Son pouls s'accéléra légèrement.
La secrétaire le conduisit à
travers des couloirs familiers et ouvrit la porte du bureau exactement une
minute avant l'heure prévue.
René entra.
Il remarqua immédiatement la
différence.
André Colin était introuvable.
À la place, près de la grande
fenêtre donnant à Paris, les mains jointes dans le dos, se tenait Pierre
Messmer.
L'ancien commandant contemplait
pensivement la ville en contrebas.
Pendant un bref instant, aucun
des deux hommes ne parla. Puis Messmer se retourna et sourit.
Les années semblèrent s'évanouir
d'un coup.
« René, René le formidable !
» Pierre Messmer hurla, sa voix portant la résonance tonitruante et autoritaire
d'un homme habitué à commander des salles et à façonner le destin des peuples.
Il ouvrit grand les bras,
contraste frappant avec le protocole diplomatique étouffant de Paris, et
s'avança pour envelopper René Roccard dans une chaleureuse étreinte d'ours
réconfortante.
« Mon Commandant
», murmura René,
un sourire sincère illuminant son visage marqué par le temps alors qu'il se
laissait aller à l'étreinte, sentant la silhouette solide et rassurante de son
ancien supérieur.
« Regarde-toi. À part quelques
cheveux gris gagnés dans les tranchées diplomatiques, tu n'as pas changé d'un
poil, » rit Messmer, reculant juste assez pour l'évaluer de ses yeux perçants
et évaluateurs.
Pendant quelques battements de
cœur suspendus, les deux hommes se turent. Ils n'avaient pas besoin de mots ;
L'histoire lourde et commune des vétérans ayant saigné pour le Tricolor
comblait le fossé entre eux.
« Je me sens profondément honoré
que tu aies réservé un temps précieux pour moi aujourd'hui », dit René, d'un
ton mesuré et respectueux. « Surtout compte tenu des crises incessantes que tu
dois gérer au quotidien. »
Messmer fit un geste de la main
pour balayer la main, se dirigeant vers un buffet en acajou élégant. « De quoi
tu parles, René ? Si je ne peux pas libérer mon emploi du temps pour quelqu'un
comme toi — un homme qui partage les fardeaux de l'État et les profondes
inquiétudes qui m'empêchent de dormir sur l'avenir de la France — alors qui
d'autre y a-t-il ? »
« Je suppose qu'il y a beaucoup
de choses avec lesquelles nous devons nous débattre. »

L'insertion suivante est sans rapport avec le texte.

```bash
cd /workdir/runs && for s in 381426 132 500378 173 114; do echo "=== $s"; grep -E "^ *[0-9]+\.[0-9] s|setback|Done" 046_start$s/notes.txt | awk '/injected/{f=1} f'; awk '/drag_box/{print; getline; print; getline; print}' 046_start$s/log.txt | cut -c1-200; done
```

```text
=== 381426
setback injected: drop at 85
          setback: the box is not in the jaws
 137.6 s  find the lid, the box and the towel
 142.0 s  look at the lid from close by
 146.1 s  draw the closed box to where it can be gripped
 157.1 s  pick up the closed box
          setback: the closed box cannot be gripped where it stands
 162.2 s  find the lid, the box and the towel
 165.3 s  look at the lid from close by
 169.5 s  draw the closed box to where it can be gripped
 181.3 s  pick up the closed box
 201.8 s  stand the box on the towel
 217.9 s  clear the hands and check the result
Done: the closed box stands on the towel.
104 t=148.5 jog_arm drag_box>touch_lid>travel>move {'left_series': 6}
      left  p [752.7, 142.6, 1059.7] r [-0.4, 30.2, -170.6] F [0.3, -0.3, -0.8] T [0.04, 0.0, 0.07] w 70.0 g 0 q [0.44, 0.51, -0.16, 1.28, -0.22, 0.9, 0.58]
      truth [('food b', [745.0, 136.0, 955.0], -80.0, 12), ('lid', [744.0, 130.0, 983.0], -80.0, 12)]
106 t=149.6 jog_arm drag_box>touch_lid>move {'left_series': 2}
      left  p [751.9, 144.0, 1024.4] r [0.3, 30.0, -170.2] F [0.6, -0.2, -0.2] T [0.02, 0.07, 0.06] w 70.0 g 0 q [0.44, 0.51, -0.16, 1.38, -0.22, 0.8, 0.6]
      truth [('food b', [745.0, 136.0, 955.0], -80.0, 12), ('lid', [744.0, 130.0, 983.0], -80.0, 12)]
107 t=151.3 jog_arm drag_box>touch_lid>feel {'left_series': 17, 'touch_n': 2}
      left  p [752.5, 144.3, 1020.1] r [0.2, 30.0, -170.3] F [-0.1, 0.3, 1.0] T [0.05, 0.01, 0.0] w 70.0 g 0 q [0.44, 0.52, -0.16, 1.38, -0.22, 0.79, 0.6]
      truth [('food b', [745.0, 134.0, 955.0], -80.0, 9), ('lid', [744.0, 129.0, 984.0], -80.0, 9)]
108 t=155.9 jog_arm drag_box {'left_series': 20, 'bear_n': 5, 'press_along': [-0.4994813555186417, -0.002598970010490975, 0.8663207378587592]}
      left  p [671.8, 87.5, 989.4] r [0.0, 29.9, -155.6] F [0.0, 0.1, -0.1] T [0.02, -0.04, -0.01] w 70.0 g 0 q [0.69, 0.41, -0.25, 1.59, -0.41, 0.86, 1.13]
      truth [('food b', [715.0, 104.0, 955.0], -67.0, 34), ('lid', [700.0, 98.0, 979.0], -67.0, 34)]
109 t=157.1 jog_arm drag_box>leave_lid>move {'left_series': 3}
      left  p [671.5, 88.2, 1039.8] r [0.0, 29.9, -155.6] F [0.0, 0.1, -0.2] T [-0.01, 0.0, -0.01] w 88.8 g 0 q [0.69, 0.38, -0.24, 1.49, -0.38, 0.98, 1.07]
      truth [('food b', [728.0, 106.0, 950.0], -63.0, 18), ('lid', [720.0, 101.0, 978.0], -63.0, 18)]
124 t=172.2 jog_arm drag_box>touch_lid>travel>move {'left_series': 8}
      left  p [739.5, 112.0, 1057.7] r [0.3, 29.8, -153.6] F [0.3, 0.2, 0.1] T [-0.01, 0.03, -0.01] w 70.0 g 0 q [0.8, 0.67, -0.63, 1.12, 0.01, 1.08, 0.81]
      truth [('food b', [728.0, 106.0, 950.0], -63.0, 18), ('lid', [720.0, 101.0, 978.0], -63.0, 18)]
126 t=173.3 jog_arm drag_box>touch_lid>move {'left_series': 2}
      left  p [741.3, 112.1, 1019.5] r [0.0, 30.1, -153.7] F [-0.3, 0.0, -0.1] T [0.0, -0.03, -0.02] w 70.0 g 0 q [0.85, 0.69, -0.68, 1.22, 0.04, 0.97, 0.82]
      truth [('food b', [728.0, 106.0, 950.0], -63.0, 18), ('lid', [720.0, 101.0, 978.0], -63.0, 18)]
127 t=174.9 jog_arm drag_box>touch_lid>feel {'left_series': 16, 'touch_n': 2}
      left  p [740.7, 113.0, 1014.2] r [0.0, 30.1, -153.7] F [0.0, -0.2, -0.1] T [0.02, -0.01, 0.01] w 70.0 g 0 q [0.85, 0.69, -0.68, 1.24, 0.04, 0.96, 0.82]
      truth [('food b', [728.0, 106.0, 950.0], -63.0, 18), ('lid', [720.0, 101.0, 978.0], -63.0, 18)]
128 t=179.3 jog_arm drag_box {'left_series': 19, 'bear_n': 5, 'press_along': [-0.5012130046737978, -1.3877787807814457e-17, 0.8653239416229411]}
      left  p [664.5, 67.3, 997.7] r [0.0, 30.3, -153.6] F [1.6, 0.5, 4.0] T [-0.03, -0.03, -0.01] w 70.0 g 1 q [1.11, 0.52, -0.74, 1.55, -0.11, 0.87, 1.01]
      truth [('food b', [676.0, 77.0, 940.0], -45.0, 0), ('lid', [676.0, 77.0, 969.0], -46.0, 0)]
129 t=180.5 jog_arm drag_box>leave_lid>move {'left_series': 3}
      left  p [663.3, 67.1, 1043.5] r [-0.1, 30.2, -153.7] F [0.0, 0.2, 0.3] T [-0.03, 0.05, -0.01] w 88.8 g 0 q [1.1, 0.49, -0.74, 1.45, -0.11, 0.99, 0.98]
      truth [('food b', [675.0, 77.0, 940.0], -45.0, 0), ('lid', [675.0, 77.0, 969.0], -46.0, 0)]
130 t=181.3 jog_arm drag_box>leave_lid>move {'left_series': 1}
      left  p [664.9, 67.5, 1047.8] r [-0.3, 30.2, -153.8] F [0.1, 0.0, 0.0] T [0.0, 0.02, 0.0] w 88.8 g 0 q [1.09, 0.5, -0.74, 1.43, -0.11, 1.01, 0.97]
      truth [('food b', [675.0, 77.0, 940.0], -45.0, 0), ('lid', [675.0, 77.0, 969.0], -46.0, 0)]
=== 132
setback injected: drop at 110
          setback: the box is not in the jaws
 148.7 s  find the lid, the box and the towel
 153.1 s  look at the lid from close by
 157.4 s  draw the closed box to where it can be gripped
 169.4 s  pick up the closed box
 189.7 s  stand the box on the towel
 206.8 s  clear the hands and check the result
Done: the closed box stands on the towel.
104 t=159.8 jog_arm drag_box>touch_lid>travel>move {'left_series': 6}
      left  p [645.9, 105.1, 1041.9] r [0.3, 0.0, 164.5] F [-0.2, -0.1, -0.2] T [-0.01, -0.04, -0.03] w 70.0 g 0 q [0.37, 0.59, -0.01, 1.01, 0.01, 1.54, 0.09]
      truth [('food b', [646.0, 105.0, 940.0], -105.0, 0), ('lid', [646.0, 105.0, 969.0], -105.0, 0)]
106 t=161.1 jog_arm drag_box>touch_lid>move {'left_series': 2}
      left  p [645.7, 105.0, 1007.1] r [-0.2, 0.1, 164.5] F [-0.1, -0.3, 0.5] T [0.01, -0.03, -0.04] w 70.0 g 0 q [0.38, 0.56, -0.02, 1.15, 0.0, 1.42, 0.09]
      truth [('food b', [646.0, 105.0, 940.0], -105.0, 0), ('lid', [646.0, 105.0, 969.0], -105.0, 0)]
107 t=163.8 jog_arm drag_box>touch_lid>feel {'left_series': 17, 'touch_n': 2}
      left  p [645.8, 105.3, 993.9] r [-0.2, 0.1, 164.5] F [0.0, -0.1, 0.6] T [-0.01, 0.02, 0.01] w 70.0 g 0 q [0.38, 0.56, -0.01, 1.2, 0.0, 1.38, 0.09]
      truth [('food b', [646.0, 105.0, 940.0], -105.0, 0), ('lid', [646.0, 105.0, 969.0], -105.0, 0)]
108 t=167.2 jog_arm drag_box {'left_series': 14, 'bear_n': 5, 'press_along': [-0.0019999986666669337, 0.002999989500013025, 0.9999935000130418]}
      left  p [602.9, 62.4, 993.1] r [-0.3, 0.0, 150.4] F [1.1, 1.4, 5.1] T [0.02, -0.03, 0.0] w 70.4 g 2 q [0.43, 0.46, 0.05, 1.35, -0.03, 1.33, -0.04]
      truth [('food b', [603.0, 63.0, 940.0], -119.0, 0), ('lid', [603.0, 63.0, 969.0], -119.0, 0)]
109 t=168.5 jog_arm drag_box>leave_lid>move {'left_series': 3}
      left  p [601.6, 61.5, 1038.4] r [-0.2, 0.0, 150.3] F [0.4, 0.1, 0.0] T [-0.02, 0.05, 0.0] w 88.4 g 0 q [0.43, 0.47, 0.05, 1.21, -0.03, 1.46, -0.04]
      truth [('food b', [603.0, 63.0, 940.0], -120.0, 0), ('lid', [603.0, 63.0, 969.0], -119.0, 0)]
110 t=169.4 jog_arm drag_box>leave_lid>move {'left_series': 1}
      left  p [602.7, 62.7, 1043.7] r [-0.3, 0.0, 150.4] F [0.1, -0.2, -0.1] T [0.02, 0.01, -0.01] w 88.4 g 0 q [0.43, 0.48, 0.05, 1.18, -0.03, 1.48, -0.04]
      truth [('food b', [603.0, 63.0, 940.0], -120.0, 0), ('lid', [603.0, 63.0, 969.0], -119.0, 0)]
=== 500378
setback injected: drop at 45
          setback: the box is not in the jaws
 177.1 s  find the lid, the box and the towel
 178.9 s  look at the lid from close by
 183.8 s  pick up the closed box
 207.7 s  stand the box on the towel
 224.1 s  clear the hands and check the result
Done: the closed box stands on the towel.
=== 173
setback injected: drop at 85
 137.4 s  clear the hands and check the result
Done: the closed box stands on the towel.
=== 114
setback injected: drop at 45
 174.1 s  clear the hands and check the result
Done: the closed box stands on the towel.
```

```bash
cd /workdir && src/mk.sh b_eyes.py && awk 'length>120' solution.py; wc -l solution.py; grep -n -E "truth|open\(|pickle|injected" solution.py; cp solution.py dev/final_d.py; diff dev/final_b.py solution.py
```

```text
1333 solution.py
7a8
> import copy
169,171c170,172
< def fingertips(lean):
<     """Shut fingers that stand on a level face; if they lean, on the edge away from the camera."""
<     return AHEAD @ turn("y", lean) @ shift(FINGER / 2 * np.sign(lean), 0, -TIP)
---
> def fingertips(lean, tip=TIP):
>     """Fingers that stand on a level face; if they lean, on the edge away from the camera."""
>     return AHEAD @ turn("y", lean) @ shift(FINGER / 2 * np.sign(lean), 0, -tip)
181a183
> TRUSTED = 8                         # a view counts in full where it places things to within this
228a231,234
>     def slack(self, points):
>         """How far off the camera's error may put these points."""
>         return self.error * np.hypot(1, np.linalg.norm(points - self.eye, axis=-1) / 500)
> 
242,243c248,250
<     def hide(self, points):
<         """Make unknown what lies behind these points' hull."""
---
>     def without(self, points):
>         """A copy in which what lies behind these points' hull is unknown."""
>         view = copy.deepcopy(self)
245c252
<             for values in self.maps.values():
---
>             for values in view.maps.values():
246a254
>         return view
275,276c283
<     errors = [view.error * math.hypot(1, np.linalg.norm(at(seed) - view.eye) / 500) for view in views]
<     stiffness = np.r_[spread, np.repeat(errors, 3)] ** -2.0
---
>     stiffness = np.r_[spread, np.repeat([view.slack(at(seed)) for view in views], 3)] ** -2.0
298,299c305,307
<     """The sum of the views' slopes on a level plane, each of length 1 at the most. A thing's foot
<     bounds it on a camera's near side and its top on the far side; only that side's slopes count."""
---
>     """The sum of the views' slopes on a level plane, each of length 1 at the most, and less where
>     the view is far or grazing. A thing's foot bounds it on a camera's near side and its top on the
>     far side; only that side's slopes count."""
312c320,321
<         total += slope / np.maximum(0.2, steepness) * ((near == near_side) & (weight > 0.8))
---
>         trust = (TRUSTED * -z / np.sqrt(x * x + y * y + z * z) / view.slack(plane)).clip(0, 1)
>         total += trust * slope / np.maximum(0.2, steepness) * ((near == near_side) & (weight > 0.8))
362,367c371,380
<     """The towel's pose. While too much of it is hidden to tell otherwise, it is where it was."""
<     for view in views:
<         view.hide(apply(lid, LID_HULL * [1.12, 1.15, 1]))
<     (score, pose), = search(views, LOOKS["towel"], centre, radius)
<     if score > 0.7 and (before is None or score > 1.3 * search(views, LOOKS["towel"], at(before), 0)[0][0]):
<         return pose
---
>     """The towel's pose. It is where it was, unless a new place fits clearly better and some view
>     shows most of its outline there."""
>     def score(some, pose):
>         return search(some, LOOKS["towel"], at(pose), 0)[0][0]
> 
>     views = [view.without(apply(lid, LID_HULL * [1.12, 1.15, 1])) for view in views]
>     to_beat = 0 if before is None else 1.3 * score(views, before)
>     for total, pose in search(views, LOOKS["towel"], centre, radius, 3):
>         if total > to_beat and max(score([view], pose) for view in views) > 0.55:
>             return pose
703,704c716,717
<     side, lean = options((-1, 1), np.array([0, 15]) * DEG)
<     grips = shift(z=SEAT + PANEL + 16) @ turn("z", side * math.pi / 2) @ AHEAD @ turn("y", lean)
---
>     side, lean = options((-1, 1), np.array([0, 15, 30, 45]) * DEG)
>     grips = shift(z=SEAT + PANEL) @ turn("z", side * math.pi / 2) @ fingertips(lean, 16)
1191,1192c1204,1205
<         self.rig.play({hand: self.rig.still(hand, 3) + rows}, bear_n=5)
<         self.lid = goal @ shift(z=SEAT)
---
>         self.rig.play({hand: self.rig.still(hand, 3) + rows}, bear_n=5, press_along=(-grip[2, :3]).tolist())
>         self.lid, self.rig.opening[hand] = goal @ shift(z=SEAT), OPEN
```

« Je suis entièrement à votre
disposition. Nous avons tout le temps du monde ce soir. Monsieur Colin fut
assez attentionné pour organiser un millésime convenable ; Cela devrait nous
garder le moral élevé pendant que nous luttons contre les forces obscures qui
hantent actuellement notre République. »
« Magnifique ! Du cognac ?
»
« Bien sûr que oui !
Maintenant, si ma mémoire ne me trompe pas, tu as toujours eu un palais exquis
pour le brandy. Même à l'époque, tes papilles gustatives étaient
remarquablement vives. Tu ne l'as peut-être pas réalisé à l'époque, mais tu
m'as constamment étonné par ta capacité à distinguer les notes subtiles et les
qualités d'un bon cognac sans perdre un battement. »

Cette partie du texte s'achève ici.